Arithmetic sequences $\left(a_n\right)$ and $\left(b_n\right)$ have integer terms with $a_1=b_1=1<a_2 \le b_2$ and $a_n b_n = 2010$ for some $n$. What is the largest possible value of $n$?

$\textbf{(A)}\ 2 \qquad \textbf{(B)}\ 3 \qquad \textbf{(C)}\ 8 \qquad \textbf{(D)}\ 288 \qquad \textbf{(E)}\ 2009$

Solution

Since $\left(a_n\right)$ and $\left(b_n\right)$ have integer terms with $a_1=b_1=1$, we can write the terms of each sequence as


$\left(a_n\right) \Rightarrow \{1, x+1, 2x+1, 3x+1, ...\}$

$\left(b_n\right) \Rightarrow \{1, y+1, 2y+1, 3y+1, ...\}$


where $x$ and $y$ are the common differences of each, respectively.


Since

$a_n = (n-1)x+1$

$b_n = (n-1)y+1$

it is easy to see that

$a_n \equiv b_n \equiv 1 \mod{(n-1)}$.


Hence, we have to find the largest $n$ such that $\frac{a_n-1}{n-1}$ and $\frac{b_n-1}{n-1}$ are both integers.

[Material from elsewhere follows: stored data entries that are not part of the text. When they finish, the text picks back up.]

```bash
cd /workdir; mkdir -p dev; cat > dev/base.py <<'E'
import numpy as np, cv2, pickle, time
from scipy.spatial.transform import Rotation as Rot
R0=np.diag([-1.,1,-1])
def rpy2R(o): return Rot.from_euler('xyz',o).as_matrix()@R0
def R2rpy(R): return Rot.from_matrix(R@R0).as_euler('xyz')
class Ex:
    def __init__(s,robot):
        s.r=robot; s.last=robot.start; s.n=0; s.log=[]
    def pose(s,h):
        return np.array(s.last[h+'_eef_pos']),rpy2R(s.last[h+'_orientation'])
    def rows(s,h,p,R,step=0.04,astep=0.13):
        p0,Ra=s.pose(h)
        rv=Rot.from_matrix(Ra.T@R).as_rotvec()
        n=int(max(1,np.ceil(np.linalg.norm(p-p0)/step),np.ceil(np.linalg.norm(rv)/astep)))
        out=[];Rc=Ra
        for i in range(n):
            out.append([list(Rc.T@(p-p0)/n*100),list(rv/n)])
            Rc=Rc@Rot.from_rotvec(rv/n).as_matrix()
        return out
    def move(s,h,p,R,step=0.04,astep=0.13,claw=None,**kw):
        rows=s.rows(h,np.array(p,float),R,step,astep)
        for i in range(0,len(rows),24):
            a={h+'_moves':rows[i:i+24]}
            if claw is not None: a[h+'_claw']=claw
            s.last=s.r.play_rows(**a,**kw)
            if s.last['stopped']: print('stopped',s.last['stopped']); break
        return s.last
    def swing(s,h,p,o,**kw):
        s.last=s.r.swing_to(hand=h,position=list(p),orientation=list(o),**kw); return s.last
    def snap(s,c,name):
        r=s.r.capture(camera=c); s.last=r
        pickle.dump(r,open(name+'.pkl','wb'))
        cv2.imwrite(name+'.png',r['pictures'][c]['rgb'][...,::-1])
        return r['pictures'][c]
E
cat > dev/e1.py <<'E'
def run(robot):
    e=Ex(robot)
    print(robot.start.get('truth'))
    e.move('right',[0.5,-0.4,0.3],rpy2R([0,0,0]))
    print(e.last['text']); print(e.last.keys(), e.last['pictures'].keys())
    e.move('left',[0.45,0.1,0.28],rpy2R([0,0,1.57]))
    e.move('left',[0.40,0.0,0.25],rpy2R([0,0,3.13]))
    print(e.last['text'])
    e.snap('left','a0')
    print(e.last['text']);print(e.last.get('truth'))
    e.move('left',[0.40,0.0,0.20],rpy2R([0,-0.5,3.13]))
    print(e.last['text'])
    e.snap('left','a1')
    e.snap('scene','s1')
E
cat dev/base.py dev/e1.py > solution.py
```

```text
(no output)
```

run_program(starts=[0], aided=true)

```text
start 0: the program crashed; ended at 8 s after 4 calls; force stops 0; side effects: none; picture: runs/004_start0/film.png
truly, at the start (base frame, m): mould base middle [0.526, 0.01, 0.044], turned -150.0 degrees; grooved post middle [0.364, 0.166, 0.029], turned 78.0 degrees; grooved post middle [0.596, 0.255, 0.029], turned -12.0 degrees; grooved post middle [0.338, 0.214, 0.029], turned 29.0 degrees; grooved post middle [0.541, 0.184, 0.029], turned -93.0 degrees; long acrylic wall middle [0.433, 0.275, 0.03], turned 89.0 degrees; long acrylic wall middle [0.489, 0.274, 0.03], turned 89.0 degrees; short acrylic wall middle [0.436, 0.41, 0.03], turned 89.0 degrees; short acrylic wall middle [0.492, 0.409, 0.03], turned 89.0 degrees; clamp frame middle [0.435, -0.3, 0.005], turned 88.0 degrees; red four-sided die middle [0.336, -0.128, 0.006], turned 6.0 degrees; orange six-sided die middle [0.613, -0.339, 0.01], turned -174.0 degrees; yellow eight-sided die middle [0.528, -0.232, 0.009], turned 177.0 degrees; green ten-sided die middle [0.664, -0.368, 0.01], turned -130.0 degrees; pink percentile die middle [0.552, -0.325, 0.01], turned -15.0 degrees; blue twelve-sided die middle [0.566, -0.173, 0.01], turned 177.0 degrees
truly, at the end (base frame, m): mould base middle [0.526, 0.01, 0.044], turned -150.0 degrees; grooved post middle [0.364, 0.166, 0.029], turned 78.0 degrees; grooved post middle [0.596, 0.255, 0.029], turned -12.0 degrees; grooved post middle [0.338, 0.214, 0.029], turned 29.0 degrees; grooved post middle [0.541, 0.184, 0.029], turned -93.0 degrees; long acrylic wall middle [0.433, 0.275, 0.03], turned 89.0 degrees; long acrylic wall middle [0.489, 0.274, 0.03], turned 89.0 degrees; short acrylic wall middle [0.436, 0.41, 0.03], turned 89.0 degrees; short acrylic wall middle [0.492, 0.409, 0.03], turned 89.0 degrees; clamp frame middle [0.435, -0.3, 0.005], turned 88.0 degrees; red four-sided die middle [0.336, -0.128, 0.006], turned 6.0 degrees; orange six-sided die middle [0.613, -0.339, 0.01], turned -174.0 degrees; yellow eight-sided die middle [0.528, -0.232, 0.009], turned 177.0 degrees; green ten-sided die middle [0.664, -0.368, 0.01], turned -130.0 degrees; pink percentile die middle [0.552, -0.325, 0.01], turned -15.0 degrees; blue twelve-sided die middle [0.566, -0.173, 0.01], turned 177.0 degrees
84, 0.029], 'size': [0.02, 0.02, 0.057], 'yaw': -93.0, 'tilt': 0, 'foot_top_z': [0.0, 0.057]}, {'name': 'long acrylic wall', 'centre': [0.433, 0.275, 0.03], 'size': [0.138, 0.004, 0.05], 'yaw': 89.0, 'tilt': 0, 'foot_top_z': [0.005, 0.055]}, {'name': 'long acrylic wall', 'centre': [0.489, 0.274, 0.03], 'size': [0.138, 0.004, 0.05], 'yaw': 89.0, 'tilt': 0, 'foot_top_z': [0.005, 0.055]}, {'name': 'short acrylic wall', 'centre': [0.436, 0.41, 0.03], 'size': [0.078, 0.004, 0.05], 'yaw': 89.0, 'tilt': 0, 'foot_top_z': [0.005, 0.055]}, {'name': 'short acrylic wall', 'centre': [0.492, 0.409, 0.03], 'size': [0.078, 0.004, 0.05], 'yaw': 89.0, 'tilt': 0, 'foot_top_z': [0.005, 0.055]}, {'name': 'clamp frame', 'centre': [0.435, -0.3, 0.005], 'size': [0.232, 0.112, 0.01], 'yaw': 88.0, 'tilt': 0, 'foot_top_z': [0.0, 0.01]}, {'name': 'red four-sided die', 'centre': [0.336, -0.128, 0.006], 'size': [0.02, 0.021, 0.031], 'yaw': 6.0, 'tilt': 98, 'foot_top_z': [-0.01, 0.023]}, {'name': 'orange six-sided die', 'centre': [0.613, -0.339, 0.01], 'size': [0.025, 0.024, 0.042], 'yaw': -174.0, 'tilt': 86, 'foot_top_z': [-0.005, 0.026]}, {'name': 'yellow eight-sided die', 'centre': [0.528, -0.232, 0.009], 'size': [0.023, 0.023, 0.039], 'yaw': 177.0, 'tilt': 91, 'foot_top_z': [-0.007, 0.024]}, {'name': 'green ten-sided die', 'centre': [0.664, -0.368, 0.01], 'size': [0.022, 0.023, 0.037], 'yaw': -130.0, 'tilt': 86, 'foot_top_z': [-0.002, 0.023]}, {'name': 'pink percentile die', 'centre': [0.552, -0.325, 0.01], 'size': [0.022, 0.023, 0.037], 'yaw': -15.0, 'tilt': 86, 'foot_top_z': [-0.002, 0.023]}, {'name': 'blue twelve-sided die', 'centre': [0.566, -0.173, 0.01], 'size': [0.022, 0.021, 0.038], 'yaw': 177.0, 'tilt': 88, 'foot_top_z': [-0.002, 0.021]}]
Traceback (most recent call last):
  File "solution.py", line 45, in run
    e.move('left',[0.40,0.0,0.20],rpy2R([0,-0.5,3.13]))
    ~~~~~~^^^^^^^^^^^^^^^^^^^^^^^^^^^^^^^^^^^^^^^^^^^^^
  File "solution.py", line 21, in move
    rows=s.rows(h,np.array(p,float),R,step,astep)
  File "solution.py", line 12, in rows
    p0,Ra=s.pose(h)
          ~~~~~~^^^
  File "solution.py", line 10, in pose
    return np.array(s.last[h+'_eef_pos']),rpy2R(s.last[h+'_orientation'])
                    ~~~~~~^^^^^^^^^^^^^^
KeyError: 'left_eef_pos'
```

The prime factorization of $2010$ is $2\cdot{3}\cdot{5}\cdot{67}$. We list out all the possible pairs that have a product of $2010$


$(2,1005), (3, 670), (5,402), (6,335), (10,201),(15,134),(30,67)$


and soon find that the largest $n-1$ value is $7$ for the pair $(15, 134)$, and so the largest $n$ value is $\boxed{8\ \textbf{(C)}}$.